The riot police answers the clashes on May 6. "This is their reaction: we can't influence the law enforcement agencies," Gazeta.ru's source in the presidential administration said, explaining the reasons why the peaceful strolls were dispersed.

The other source told Gazeta.ru that the authorities can't stop to detain people: if it shows the opposition any weakness, the demands will pile up.

"Today if we allow them to occupy Chistoprudny Boulevard, tomorrow we'll have tents under the Kremlin walls. That's not how things are done," the source said. Although he said this on Wednesday evening, before the riot police abstained from raiding the square in front of Abai Kananbayev monument.

The new form of protest is very unpleasant for the government: it forces the authorities to break the law and they don't understand how to react to such a protest, said the head of Foundation for effective politics, Gleb Pavlovsky.

"The opposition played the game of "You can't arrest everybody", and the government looked stupid. This is an unstable situation, soon it stops being funny: there will be an escalation of the conflict. Although the arrests of the peaceful strollers don't look funny already," Pavlovsky told Gazeta.ru.

"After the December rallies,  moderate protesters had the feeling they scored some goals: they were promised gubernatorial elections, public television, new political party registrations, etc.," Vice-President for the Center of political technologies Alexei Makarkin told Gazeta.ru. "In April it was clear that something was wrong with the reform: instead of direct gubernatorial elections there is a system with many filters and limitations, instead of public television, a new channel with directors appointed by the government, many governors were reappointed instead of elected. And finally, the chairman of the Central Election Commission Vladimir Churov, accused by the opposition of massive election fraud,  was awarded with the Order of Alexandr Nevsky, and that didn't go unnoticed," Makarkin said.

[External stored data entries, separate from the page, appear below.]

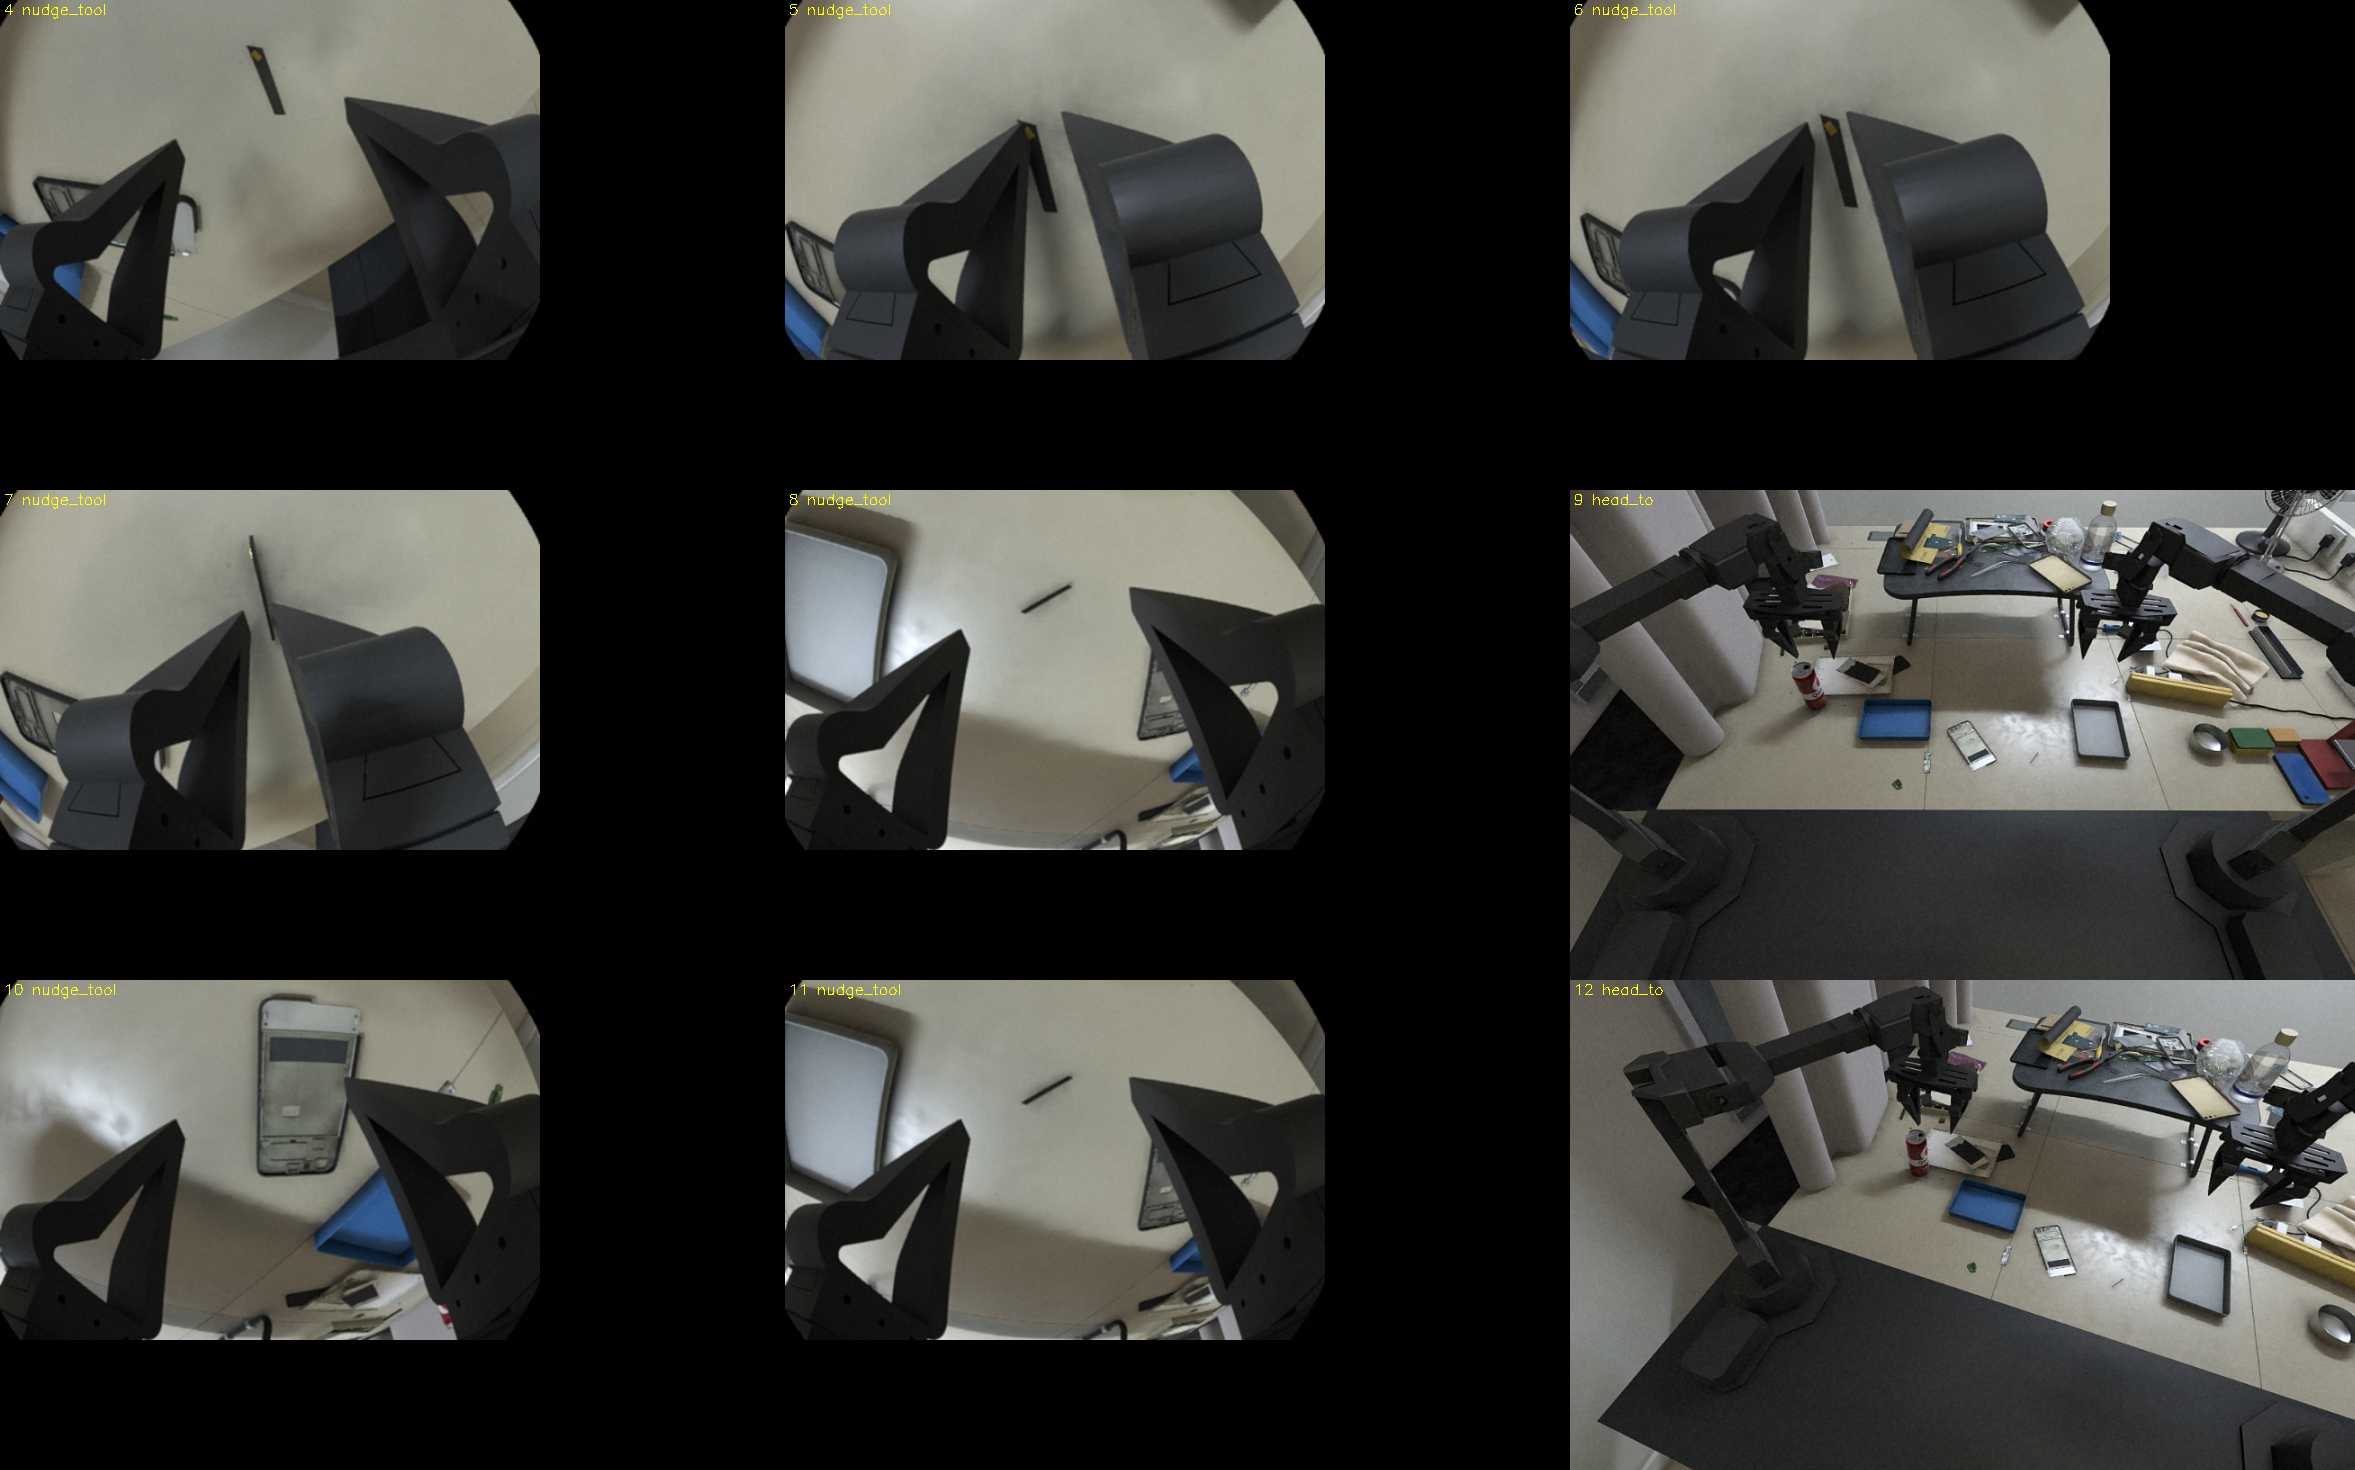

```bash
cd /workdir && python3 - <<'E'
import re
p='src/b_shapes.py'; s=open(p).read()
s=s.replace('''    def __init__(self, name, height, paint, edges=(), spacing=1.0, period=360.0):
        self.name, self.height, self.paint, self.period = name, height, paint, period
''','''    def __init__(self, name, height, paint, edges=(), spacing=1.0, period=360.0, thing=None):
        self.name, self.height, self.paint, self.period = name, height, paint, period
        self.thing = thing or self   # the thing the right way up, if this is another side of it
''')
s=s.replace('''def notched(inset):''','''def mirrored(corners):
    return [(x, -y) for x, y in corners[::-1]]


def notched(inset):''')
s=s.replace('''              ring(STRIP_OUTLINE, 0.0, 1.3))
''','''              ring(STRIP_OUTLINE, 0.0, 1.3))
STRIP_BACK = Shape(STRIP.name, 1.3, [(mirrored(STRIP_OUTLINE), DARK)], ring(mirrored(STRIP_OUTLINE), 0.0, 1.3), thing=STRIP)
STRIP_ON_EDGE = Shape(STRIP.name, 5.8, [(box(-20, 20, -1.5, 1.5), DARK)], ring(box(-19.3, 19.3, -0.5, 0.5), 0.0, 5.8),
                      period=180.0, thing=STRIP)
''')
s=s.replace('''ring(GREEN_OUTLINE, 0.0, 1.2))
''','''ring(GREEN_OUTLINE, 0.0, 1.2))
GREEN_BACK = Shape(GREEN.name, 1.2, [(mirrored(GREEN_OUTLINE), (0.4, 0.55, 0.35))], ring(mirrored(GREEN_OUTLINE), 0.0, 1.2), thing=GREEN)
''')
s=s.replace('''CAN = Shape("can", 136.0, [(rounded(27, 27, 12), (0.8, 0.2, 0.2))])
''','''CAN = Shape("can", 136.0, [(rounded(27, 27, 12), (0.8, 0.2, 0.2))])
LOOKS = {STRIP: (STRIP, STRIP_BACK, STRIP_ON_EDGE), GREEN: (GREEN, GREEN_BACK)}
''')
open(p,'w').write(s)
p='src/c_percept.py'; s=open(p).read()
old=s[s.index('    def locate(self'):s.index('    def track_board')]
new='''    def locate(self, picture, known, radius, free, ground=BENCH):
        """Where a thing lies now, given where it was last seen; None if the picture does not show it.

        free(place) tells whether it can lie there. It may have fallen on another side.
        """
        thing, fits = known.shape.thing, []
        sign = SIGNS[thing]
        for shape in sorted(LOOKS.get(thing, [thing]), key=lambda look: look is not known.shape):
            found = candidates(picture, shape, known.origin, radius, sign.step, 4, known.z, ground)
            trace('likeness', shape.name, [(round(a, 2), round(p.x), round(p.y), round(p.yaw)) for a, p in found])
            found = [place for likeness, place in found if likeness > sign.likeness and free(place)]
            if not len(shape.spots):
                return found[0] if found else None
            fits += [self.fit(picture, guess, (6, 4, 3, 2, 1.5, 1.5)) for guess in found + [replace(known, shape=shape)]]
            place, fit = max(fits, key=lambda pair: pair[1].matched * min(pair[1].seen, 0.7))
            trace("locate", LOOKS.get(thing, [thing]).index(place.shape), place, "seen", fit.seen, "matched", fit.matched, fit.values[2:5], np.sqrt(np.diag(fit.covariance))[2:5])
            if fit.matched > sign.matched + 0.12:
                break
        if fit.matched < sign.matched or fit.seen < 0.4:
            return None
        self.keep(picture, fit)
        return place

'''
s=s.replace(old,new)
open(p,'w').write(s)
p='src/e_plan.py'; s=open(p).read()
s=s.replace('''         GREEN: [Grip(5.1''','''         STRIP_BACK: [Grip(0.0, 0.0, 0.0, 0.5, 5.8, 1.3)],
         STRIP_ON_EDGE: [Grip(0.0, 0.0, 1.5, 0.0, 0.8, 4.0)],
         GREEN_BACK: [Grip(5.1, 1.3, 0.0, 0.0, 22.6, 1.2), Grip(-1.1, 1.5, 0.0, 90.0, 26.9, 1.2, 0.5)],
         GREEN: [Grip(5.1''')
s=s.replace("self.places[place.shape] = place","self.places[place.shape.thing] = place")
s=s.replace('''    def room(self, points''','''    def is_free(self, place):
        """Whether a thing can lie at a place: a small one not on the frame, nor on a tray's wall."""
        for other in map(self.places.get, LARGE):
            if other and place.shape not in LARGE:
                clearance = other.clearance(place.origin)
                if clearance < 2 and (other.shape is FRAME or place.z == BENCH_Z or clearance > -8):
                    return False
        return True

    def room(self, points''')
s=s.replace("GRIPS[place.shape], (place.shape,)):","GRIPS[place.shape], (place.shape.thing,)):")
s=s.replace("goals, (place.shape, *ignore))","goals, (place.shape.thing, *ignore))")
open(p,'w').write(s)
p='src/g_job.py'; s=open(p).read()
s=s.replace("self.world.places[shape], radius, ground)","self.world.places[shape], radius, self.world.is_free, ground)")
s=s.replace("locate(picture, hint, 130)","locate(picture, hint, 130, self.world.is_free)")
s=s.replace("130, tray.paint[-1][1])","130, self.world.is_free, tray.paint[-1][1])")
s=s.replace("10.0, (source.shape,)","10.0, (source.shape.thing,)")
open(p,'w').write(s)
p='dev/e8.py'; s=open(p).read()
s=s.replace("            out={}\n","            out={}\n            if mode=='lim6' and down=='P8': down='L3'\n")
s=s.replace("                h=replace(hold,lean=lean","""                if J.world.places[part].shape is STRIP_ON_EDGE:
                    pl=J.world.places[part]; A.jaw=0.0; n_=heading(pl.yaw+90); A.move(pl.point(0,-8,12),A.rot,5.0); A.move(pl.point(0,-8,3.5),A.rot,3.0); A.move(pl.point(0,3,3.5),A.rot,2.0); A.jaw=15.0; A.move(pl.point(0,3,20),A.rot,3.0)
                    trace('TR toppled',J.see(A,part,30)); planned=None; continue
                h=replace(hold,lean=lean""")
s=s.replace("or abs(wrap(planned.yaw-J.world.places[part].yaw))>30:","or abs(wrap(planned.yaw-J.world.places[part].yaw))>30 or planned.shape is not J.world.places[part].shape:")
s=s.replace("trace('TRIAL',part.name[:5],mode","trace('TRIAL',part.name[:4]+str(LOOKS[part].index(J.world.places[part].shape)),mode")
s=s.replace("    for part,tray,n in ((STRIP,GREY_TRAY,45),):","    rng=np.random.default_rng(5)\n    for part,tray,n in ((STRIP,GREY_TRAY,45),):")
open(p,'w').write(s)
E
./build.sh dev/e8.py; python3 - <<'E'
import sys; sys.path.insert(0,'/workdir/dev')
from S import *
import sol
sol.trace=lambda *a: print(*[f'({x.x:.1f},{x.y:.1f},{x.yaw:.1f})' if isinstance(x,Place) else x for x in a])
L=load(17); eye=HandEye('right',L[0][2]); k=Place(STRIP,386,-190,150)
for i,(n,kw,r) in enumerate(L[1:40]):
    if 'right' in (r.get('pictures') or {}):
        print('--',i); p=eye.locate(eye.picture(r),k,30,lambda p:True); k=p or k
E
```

The moderates felt they were cheated, Makarkin thinks. "Each single event from this list wouldn't increase in quantity of the protesters that much, but all the factors combined formed a new wave of protests," Makarkin told Gazeta.ru. Also, this is the first time that people from Russian regions came to Moscow to protest in such numbers. "This also gave an increase in numbers of Bolotnaya square events participants."